The scripts to generate them are not easily discoverable but are here: https://github.com/osrf/ubuntu_32bit-docker/tree/generic

There’s some cleanup to promote the generic branch and probably rename the repo to not say 32bit since this script now generates amd64, armhf and arm64 builds of both ubuntu and debian. It evolved but since it’s a tool we use internally we haven’t taken time to clean it up.

For getting ROS builds based on those images into the docker registry our challenge is that we use the docker hub automated builds, and when I last looked into it they did not support building non x86_64 builds automatically. If that’s changed it would be great to extend the docker images to leverage the new support. But in general we don’t want to have to manually keep docker images up to date, or setup our own automation to build and upload images and maintain that automation. We know that Docker is talking about adding support for multi-arch and plan to wait for support to be added upstream.

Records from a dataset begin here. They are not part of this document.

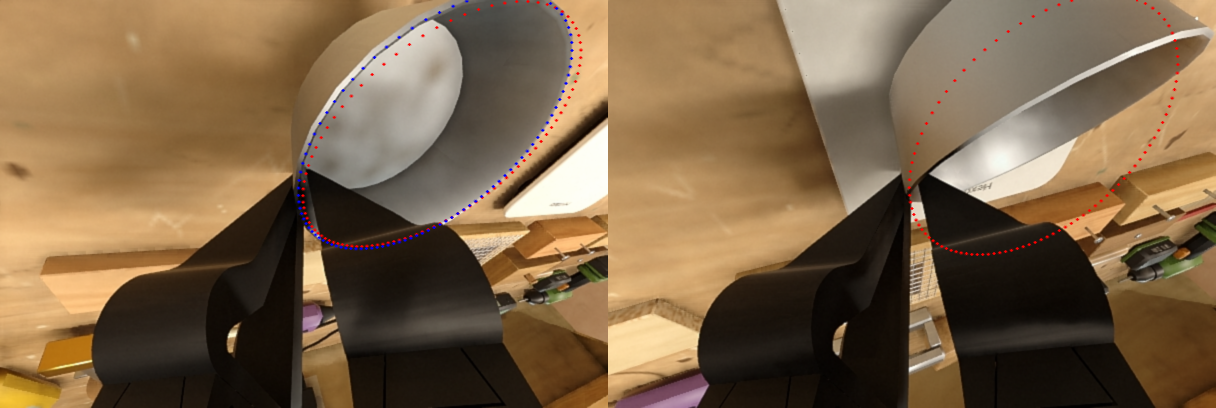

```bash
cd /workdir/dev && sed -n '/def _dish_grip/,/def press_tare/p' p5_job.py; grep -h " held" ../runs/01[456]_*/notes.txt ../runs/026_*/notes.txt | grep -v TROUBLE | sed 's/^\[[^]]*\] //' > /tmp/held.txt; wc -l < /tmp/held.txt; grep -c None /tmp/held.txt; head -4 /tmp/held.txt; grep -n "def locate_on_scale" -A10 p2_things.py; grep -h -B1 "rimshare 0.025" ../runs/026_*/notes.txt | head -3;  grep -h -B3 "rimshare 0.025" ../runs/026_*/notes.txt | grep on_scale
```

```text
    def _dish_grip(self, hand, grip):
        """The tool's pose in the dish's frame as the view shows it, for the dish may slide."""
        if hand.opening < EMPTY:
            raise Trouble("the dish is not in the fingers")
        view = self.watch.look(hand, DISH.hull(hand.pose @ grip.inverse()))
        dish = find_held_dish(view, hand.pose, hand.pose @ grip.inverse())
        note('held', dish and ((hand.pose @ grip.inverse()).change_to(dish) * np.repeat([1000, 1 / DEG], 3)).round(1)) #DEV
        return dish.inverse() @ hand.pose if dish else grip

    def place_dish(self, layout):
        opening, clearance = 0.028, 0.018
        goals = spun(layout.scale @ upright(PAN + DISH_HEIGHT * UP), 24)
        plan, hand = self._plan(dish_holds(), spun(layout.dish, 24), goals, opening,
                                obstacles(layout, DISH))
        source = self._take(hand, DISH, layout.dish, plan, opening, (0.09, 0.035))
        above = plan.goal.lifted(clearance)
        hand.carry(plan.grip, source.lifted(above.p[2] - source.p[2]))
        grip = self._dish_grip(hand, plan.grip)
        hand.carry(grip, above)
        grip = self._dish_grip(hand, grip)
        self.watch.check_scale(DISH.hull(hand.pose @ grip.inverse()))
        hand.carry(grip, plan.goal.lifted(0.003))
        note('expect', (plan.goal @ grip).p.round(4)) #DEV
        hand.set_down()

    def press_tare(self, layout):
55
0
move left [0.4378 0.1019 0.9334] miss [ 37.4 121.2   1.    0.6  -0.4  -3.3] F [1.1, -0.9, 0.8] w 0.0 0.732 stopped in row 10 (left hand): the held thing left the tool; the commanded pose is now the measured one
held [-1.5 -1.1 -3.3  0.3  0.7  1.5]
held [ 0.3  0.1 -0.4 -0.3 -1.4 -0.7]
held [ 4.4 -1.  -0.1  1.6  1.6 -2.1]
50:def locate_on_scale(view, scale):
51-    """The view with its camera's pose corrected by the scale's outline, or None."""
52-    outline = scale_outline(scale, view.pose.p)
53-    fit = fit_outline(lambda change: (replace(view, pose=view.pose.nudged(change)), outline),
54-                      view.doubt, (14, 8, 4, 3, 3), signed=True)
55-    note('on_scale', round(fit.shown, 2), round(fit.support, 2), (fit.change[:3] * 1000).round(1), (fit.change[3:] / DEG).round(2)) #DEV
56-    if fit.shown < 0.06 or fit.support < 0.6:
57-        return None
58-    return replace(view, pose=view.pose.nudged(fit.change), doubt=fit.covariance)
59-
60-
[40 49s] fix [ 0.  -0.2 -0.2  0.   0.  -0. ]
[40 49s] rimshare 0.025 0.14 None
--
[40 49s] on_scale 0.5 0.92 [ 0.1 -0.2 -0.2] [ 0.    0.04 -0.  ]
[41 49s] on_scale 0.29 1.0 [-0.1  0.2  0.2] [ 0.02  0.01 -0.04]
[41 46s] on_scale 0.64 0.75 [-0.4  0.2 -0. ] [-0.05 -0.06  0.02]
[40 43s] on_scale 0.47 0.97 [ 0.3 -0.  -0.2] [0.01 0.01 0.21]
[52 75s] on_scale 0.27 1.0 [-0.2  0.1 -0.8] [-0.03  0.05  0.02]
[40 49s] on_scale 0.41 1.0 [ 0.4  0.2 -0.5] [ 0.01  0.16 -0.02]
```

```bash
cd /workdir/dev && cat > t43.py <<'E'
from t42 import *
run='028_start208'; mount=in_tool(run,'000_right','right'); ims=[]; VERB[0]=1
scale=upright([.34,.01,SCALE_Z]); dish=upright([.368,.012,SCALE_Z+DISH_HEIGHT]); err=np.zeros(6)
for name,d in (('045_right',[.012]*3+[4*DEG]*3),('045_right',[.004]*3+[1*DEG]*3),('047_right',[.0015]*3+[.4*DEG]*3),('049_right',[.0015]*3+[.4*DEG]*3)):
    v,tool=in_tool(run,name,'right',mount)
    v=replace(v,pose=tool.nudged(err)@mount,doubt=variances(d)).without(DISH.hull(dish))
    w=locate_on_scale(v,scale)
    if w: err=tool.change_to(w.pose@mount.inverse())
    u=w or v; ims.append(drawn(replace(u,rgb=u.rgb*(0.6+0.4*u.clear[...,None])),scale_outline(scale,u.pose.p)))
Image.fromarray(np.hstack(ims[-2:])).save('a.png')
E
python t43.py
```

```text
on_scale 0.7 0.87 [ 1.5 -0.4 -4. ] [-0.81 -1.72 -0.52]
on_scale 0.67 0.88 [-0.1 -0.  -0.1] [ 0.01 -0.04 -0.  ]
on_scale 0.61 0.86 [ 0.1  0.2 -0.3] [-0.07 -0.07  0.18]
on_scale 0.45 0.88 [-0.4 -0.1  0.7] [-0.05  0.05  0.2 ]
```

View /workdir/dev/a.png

I think OSRF has some automatic repositories for arm [1], or at least I started to consolidate for OSRF [2], but there probably have been upstream changes to the build process for the official 64bit ubuntu docker image since then as @tfoote mentioned. You may have seen @tianon from github may have pointed to those earlier [3].

I think the best thing to would be to investigate the state of arm support on Docker Hub, so that we could either utilize automated repos to build the images by building for an official arm ubuntu docker image, or see what are the current best hacks to provide this functionality for now. I know I’ve read about Resin.io doing somthing simalure [4], but I remeber talking to folks working from Docker.io about proposed offical support for this from last year, so I’ll fallow up with them to see if anything was anounced. Perhaps we could also reach out to Mano Marks, as he’s recently been active in this area [5]. Also, another set of folks to follow [7].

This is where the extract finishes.